4 minute read
Credit Where Due
Untangling Discrepancies
When billing disputes arise, there are six steps that can make the snarls disappear in an efficient manner. BY JOHN SLOAN
“When solving problems, dig at the roots instead of just hacking at the leaves.” – Anthony J. D’Angelo, The Collegiate EmPowerment Co.
The impact of billing discrepancies on collections departments can be significant. Not only can resolving disputes eat up a great deal of time, but the way they are handled can reflect on the reputations of those involved. So coming up with a plan to tackle them is crucial.
There are several factors that contribute to any one discrepancy problem. The individuals involved may or may not know how their actions can impact the overall process. The delivery of an ad flight’s schedule can be affected by factors beyond anyone’s control. For stations, this might include technical problems, breaking news, sporting event delays or programming overruns.
For buyers, any deviation from the original schedule requires a human to approve and make changes. Generally, ad agencies or advertisers are notified of alterations as they occur, but buyers do not always adjust the schedules in their systems. That creates mismatches that must be resolved after billing.
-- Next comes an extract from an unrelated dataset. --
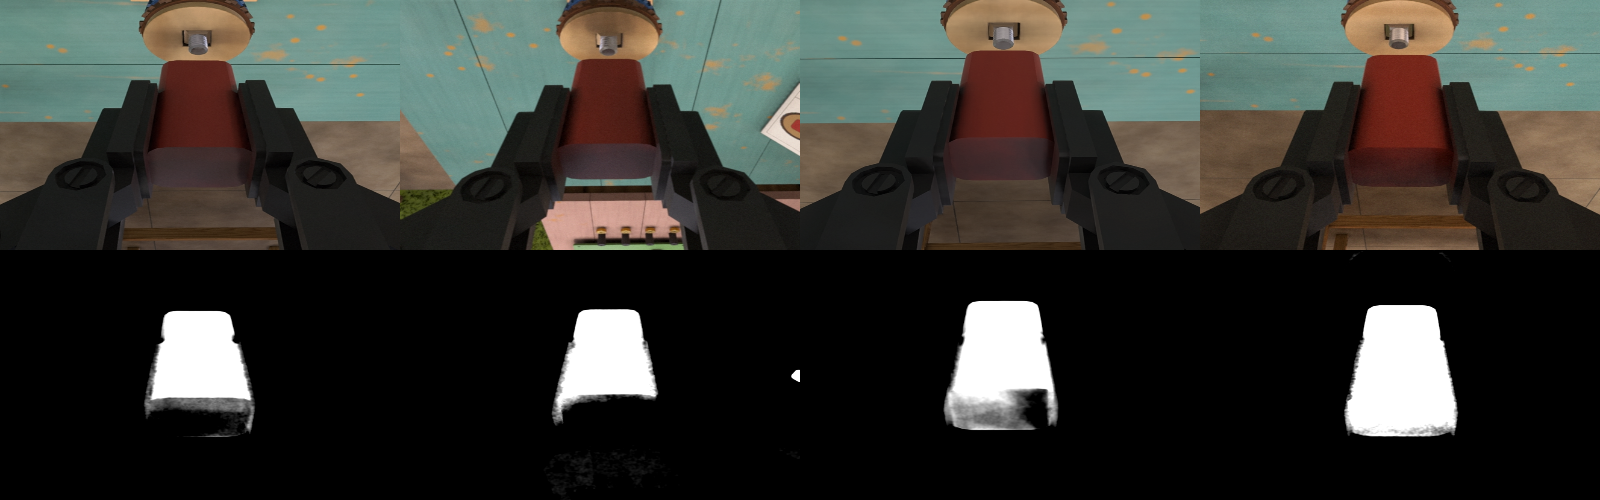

With the overall concentration of ad buying at just a few large ad agencies, unresolved billing issues can negatively impact days sales outstanding (DSO). Making matters worse, discrepancy resolution can be a low-priority function delegated to overworked assistant buyers.
The longer a discrepant invoice remains outstanding the more difficult it is to resolve, and the potential for a revenue adjustment increases. Salespeople and ad buyers may move to different accounts or take on different positions. Memories fade, and paperwork is lost or misplaced.
Credit personnel may have little control over the resolution process. But they need to provide prompt and effective problem resolution in the best ways possible. Here are some steps to consider:
First, make sure that you understand the entire order-to-cash process. It may be helpful to create a simple diagram or flowchart of all the steps. Determine how many people are involved and whether they know how their actions impact others in the process. Learn where the handoffs between departments occur, and whether the information provided is sufficient for the receiver.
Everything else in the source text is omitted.